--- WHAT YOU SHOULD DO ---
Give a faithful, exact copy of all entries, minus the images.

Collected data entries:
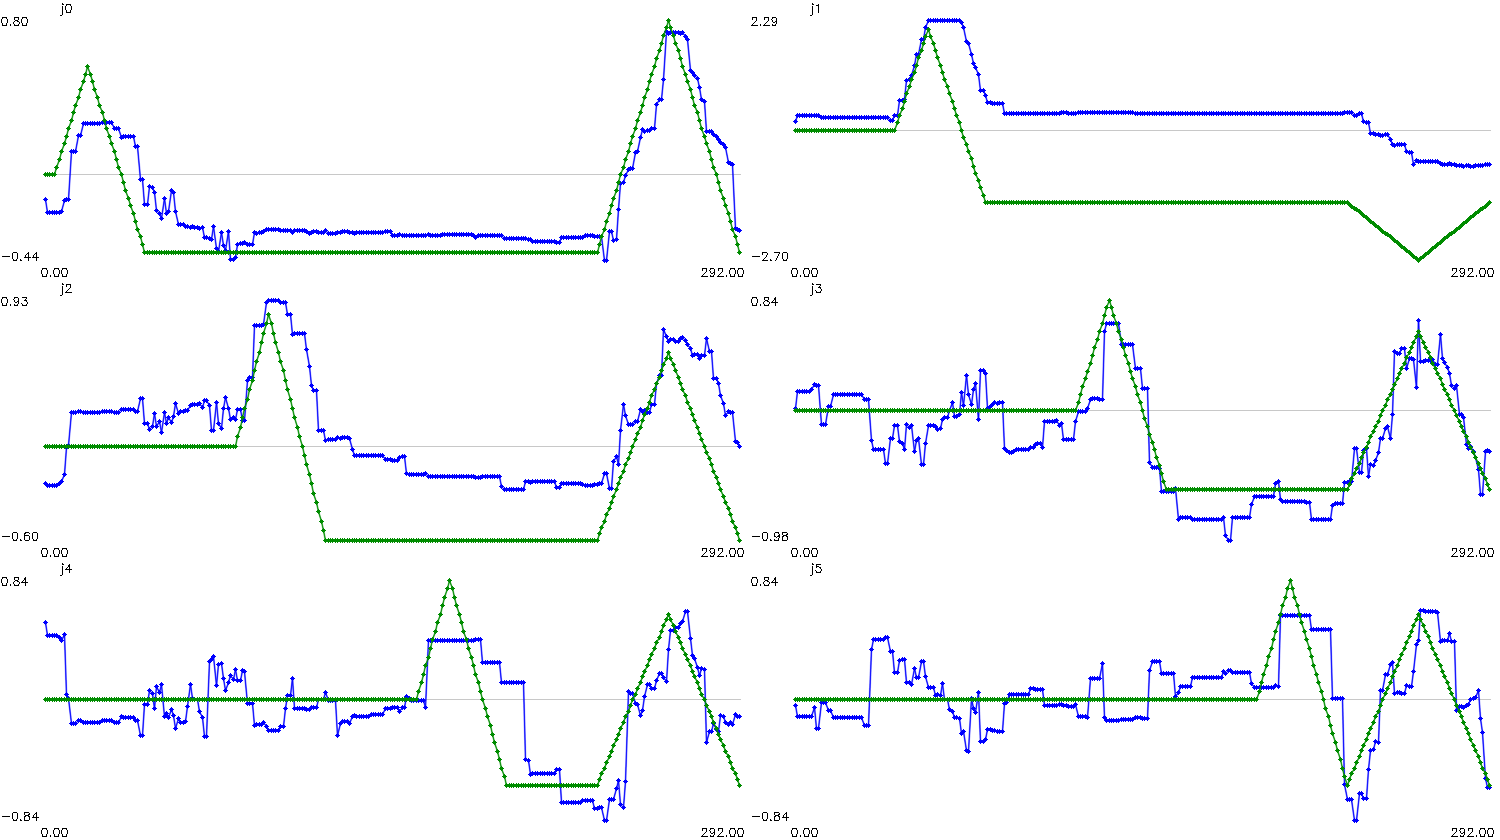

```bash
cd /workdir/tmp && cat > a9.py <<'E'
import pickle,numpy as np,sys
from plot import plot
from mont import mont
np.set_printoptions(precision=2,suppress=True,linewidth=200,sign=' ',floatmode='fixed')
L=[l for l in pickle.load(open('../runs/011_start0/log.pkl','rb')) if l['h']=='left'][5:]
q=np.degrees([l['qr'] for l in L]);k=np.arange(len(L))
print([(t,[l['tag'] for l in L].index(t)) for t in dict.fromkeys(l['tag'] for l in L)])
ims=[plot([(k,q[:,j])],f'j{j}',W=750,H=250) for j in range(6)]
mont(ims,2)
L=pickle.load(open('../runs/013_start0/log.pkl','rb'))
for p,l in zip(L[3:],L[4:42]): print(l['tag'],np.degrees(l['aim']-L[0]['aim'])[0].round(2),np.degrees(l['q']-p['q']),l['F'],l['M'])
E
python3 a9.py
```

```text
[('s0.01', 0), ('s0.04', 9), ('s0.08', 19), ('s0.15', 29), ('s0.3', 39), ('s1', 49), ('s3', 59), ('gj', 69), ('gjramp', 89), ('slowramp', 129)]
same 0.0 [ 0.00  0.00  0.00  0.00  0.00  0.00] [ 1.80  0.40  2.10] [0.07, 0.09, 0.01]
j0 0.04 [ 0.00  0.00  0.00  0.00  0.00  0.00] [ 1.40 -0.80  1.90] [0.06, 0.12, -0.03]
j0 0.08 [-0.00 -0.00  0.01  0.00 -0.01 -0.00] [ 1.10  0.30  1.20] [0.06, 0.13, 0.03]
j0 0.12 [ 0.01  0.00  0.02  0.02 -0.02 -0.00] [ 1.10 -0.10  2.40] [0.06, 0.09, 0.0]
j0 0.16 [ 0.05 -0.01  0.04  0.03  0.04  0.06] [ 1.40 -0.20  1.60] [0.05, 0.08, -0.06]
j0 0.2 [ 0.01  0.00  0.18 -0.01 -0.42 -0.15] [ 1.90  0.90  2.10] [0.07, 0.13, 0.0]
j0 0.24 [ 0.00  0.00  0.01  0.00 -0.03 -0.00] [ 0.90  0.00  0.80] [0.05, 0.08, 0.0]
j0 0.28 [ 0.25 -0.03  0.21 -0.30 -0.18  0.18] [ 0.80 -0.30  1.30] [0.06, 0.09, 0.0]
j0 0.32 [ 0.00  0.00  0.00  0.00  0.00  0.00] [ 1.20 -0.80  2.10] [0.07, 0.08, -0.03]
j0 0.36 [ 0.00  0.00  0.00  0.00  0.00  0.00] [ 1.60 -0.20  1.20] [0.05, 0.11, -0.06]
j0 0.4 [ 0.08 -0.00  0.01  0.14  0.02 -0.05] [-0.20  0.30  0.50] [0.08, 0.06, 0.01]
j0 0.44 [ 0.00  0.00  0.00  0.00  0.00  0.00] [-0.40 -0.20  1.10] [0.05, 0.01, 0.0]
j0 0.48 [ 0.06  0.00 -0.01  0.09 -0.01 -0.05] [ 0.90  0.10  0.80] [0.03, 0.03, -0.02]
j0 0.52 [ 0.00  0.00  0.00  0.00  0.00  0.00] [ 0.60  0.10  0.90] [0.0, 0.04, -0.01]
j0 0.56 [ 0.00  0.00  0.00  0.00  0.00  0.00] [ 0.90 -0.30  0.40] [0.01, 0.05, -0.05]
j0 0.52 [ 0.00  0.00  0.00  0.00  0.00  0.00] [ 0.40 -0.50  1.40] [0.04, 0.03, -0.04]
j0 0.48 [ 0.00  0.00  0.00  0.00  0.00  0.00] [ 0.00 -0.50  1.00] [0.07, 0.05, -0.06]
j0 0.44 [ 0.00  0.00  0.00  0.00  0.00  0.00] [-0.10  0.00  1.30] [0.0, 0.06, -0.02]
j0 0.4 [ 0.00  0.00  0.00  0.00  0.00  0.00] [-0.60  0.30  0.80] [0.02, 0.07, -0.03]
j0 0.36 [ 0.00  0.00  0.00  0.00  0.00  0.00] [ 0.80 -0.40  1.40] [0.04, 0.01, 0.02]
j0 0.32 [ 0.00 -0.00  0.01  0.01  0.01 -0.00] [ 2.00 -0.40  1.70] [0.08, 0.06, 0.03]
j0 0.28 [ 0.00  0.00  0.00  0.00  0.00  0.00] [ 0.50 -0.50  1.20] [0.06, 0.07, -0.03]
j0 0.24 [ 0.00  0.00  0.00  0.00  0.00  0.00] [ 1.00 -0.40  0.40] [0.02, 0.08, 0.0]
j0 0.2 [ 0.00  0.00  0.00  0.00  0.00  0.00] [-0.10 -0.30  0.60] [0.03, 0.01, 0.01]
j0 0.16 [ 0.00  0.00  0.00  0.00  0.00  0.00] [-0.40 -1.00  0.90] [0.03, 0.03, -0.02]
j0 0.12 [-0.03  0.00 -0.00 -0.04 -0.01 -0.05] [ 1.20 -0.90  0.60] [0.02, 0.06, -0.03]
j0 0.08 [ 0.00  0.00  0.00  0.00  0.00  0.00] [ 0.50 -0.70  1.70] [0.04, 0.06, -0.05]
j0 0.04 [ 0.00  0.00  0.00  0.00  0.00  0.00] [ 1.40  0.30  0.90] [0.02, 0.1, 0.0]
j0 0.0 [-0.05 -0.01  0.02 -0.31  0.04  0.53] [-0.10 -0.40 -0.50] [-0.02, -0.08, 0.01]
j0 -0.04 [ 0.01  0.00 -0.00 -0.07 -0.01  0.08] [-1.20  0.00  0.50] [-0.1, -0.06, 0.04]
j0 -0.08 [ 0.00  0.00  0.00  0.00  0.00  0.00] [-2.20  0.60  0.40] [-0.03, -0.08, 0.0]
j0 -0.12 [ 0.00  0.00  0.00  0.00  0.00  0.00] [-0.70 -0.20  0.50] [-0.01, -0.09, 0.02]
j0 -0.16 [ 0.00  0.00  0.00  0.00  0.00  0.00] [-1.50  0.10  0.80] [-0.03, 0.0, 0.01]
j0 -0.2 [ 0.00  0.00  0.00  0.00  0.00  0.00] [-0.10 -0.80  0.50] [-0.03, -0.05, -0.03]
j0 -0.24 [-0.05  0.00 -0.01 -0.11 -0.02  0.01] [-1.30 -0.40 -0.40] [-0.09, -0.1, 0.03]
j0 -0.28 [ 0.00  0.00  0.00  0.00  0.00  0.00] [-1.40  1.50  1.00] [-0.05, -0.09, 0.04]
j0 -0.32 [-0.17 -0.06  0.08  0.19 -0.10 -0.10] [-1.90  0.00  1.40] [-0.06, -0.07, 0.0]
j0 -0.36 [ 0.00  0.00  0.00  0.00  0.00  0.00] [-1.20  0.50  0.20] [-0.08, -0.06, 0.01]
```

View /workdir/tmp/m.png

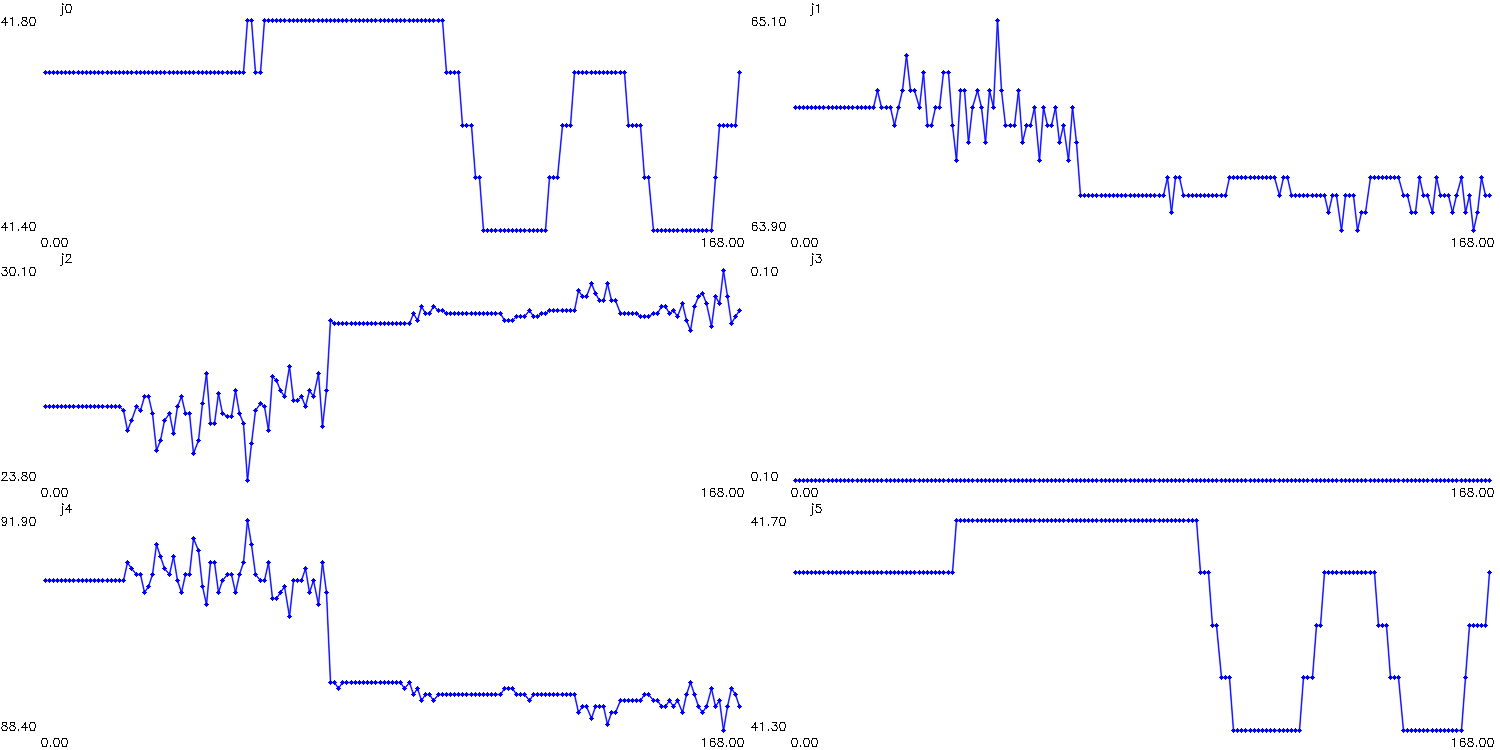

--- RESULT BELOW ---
```bash
cd /workdir/tmp && cat > a9.py <<'E'
import pickle,numpy as np,sys
from plot import plot
from mont import mont
np.set_printoptions(precision=2,suppress=True,linewidth=200,sign=' ',floatmode='fixed')
L=[l for l in pickle.load(open('../runs/011_start0/log.pkl','rb')) if l['h']=='left'][5:]
q=np.degrees([l['qr'] for l in L]);k=np.arange(len(L))
print([(t,[l['tag'] for l in L].index(t)) for t in dict.fromkeys(l['tag'] for l in L)])
ims=[plot([(k,q[:,j])],f'j{j}',W=750,H=250) for j in range(6)]
mont(ims,2)
L=pickle.load(open('../runs/013_start0/log.pkl','rb'))
for p,l in zip(L[3:],L[4:42]): print(l['tag'],np.degrees(l['aim']-L[0]['aim'])[0].round(2),np.degrees(l['q']-p['q']),l['F'],l['M'])
E
python3 a9.py
```

```text
[('s0.01', 0), ('s0.04', 9), ('s0.08', 19), ('s0.15', 29), ('s0.3', 39), ('s1', 49), ('s3', 59), ('gj', 69), ('gjramp', 89), ('slowramp', 129)]
same 0.0 [ 0.00  0.00  0.00  0.00  0.00  0.00] [ 1.80  0.40  2.10] [0.07, 0.09, 0.01]
j0 0.04 [ 0.00  0.00  0.00  0.00  0.00  0.00] [ 1.40 -0.80  1.90] [0.06, 0.12, -0.03]
j0 0.08 [-0.00 -0.00  0.01  0.00 -0.01 -0.00] [ 1.10  0.30  1.20] [0.06, 0.13, 0.03]
j0 0.12 [ 0.01  0.00  0.02  0.02 -0.02 -0.00] [ 1.10 -0.10  2.40] [0.06, 0.09, 0.0]
j0 0.16 [ 0.05 -0.01  0.04  0.03  0.04  0.06] [ 1.40 -0.20  1.60] [0.05, 0.08, -0.06]
j0 0.2 [ 0.01  0.00  0.18 -0.01 -0.42 -0.15] [ 1.90  0.90  2.10] [0.07, 0.13, 0.0]
j0 0.24 [ 0.00  0.00  0.01  0.00 -0.03 -0.00] [ 0.90  0.00  0.80] [0.05, 0.08, 0.0]
j0 0.28 [ 0.25 -0.03  0.21 -0.30 -0.18  0.18] [ 0.80 -0.30  1.30] [0.06, 0.09, 0.0]
j0 0.32 [ 0.00  0.00  0.00  0.00  0.00  0.00] [ 1.20 -0.80  2.10] [0.07, 0.08, -0.03]
j0 0.36 [ 0.00  0.00  0.00  0.00  0.00  0.00] [ 1.60 -0.20  1.20] [0.05, 0.11, -0.06]
j0 0.4 [ 0.08 -0.00  0.01  0.14  0.02 -0.05] [-0.20  0.30  0.50] [0.08, 0.06, 0.01]
j0 0.44 [ 0.00  0.00  0.00  0.00  0.00  0.00] [-0.40 -0.20  1.10] [0.05, 0.01, 0.0]
j0 0.48 [ 0.06  0.00 -0.01  0.09 -0.01 -0.05] [ 0.90  0.10  0.80] [0.03, 0.03, -0.02]
j0 0.52 [ 0.00  0.00  0.00  0.00  0.00  0.00] [ 0.60  0.10  0.90] [0.0, 0.04, -0.01]
j0 0.56 [ 0.00  0.00  0.00  0.00  0.00  0.00] [ 0.90 -0.30  0.40] [0.01, 0.05, -0.05]
j0 0.52 [ 0.00  0.00  0.00  0.00  0.00  0.00] [ 0.40 -0.50  1.40] [0.04, 0.03, -0.04]
j0 0.48 [ 0.00  0.00  0.00  0.00  0.00  0.00] [ 0.00 -0.50  1.00] [0.07, 0.05, -0.06]
j0 0.44 [ 0.00  0.00  0.00  0.00  0.00  0.00] [-0.10  0.00  1.30] [0.0, 0.06, -0.02]
j0 0.4 [ 0.00  0.00  0.00  0.00  0.00  0.00] [-0.60  0.30  0.80] [0.02, 0.07, -0.03]
j0 0.36 [ 0.00  0.00  0.00  0.00  0.00  0.00] [ 0.80 -0.40  1.40] [0.04, 0.01, 0.02]
j0 0.32 [ 0.00 -0.00  0.01  0.01  0.01 -0.00] [ 2.00 -0.40  1.70] [0.08, 0.06, 0.03]
j0 0.28 [ 0.00  0.00  0.00  0.00  0.00  0.00] [ 0.50 -0.50  1.20] [0.06, 0.07, -0.03]
j0 0.24 [ 0.00  0.00  0.00  0.00  0.00  0.00] [ 1.00 -0.40  0.40] [0.02, 0.08, 0.0]
j0 0.2 [ 0.00  0.00  0.00  0.00  0.00  0.00] [-0.10 -0.30  0.60] [0.03, 0.01, 0.01]
j0 0.16 [ 0.00  0.00  0.00  0.00  0.00  0.00] [-0.40 -1.00  0.90] [0.03, 0.03, -0.02]
j0 0.12 [-0.03  0.00 -0.00 -0.04 -0.01 -0.05] [ 1.20 -0.90  0.60] [0.02, 0.06, -0.03]
j0 0.08 [ 0.00  0.00  0.00  0.00  0.00  0.00] [ 0.50 -0.70  1.70] [0.04, 0.06, -0.05]
j0 0.04 [ 0.00  0.00  0.00  0.00  0.00  0.00] [ 1.40  0.30  0.90] [0.02, 0.1, 0.0]
j0 0.0 [-0.05 -0.01  0.02 -0.31  0.04  0.53] [-0.10 -0.40 -0.50] [-0.02, -0.08, 0.01]
j0 -0.04 [ 0.01  0.00 -0.00 -0.07 -0.01  0.08] [-1.20  0.00  0.50] [-0.1, -0.06, 0.04]
j0 -0.08 [ 0.00  0.00  0.00  0.00  0.00  0.00] [-2.20  0.60  0.40] [-0.03, -0.08, 0.0]
j0 -0.12 [ 0.00  0.00  0.00  0.00  0.00  0.00] [-0.70 -0.20  0.50] [-0.01, -0.09, 0.02]
j0 -0.16 [ 0.00  0.00  0.00  0.00  0.00  0.00] [-1.50  0.10  0.80] [-0.03, 0.0, 0.01]
j0 -0.2 [ 0.00  0.00  0.00  0.00  0.00  0.00] [-0.10 -0.80  0.50] [-0.03, -0.05, -0.03]
j0 -0.24 [-0.05  0.00 -0.01 -0.11 -0.02  0.01] [-1.30 -0.40 -0.40] [-0.09, -0.1, 0.03]
j0 -0.28 [ 0.00  0.00  0.00  0.00  0.00  0.00] [-1.40  1.50  1.00] [-0.05, -0.09, 0.04]
j0 -0.32 [-0.17 -0.06  0.08  0.19 -0.10 -0.10] [-1.90  0.00  1.40] [-0.06, -0.07, 0.0]
j0 -0.36 [ 0.00  0.00  0.00  0.00  0.00  0.00] [-1.20  0.50  0.20] [-0.08, -0.06, 0.01]
```

View /workdir/tmp/m.png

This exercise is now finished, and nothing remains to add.